Mustang forced to adapt to climate crisis

Floods threaten not just the livelihoods of the inhabitants of Lubra, but also the village’s unique Bon Po heritage

Lubra Village is under constant threat from flash floods. All Photo: Ronan Wallace

As weather patterns change across the world, many communities impacted by the climate crisis go unnoticed, or are disregarded. Himalayan villages are suffering an increase in flash floods and droughts.

One such community is Lubra village in Lower Mustang, one of the few villages in Nepal fully practicing the Bön Po faith.

Lubra has over 800 years of cultural and ancestral significance. Established in the 12th century by Lama Yangton Tashi Gyaltsen, who is said to have crossed over from Tibet, made the area suitable for settlement by subduing the land’s unruly local spirits, and ensured the survival of the Bön belief.
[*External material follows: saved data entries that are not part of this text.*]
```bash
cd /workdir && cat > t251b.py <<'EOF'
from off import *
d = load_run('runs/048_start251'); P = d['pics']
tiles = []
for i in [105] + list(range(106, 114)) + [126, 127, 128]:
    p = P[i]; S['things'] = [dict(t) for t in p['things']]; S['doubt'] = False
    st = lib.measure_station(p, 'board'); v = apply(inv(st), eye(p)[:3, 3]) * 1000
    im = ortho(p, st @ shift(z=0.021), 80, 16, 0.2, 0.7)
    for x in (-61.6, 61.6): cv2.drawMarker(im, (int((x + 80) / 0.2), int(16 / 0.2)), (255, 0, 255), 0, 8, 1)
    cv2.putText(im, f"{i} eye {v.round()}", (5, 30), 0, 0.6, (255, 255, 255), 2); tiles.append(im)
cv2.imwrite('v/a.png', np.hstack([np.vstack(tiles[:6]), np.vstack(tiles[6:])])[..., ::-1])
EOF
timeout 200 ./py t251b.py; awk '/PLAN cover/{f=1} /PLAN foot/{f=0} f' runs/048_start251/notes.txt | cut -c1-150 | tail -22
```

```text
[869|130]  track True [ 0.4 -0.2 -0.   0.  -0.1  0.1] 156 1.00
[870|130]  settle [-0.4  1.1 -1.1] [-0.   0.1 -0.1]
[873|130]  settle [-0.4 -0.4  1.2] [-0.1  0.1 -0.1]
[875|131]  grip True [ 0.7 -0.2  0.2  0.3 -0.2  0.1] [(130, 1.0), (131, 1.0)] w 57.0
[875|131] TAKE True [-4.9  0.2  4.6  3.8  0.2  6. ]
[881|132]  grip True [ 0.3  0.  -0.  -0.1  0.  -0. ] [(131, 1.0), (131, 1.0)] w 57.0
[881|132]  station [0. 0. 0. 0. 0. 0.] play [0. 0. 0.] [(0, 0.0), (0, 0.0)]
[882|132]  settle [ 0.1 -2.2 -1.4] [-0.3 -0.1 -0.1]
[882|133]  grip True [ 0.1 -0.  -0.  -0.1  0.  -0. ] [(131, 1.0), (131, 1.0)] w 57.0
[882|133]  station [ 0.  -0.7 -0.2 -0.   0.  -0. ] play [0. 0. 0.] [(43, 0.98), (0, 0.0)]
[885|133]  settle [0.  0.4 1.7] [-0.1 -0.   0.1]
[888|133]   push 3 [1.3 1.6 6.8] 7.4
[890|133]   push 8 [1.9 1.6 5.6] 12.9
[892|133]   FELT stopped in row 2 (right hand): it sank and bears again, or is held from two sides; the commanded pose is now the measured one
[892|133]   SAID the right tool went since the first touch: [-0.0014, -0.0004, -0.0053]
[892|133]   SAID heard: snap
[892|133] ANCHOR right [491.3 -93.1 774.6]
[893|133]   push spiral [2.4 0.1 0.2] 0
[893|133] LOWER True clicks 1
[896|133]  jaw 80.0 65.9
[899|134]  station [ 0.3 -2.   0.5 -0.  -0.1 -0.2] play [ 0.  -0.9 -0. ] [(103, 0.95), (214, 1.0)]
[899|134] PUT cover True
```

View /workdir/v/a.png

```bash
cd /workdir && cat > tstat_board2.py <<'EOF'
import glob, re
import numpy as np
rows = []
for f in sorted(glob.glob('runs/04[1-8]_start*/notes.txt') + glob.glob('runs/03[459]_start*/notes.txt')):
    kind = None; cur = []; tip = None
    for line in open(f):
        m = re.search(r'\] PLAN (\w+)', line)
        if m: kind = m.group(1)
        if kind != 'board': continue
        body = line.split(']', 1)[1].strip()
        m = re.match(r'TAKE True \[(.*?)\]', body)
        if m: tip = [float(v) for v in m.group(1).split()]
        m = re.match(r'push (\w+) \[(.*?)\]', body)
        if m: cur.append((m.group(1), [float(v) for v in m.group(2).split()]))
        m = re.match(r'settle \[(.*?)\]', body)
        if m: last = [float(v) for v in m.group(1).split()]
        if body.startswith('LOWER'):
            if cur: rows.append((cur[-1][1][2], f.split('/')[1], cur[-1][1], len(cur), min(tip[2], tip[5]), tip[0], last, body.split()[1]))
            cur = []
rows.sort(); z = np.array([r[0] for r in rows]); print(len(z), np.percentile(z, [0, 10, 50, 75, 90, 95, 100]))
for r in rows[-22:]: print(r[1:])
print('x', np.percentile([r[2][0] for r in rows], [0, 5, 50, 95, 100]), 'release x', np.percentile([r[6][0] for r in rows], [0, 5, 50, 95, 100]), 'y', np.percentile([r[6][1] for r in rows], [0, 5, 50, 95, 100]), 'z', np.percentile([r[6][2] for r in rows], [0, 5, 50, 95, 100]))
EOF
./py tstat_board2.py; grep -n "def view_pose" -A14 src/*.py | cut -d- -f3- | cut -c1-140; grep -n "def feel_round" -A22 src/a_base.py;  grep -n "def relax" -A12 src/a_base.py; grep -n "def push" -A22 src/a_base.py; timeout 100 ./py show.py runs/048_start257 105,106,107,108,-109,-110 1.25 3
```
Situated at 2,950m, the village today is home to over 100 inhabitants, and has a school with 90 children. Farming their own land, they also carry community responsibilities involving one member from each family.

There are a handful of mud buildings, guesthouses and fields at the edge of Lubra River. A school, two monasteries, several chörten, a children’s hostel and water tanks span the rest of the land. Although small, Lubra is an important cultural component of Mustang.

Every year during the monsoon, the entire valley faces flash floods as the Lubra River’s trickle expands into a 150m wide debris flow of sediment and boulders, spanning the riverbed to meet the Kali Gandaki downstream.

Digital model showing the current state Lubra Village in relation to Lubra

River. Video: RONAN WALLACE

This turns the valley into a concrete mixer, as the sediment-stone-water turns into a viscous sludge. Higher up the valley, the water may not always be able to find passage through the sludge, causing it to be dammed.  Eventually, the blockage gives way, bringing down a rush of aqueous concrete. These flood bursts repeat without fail over two months and swallow any obstacles in its path.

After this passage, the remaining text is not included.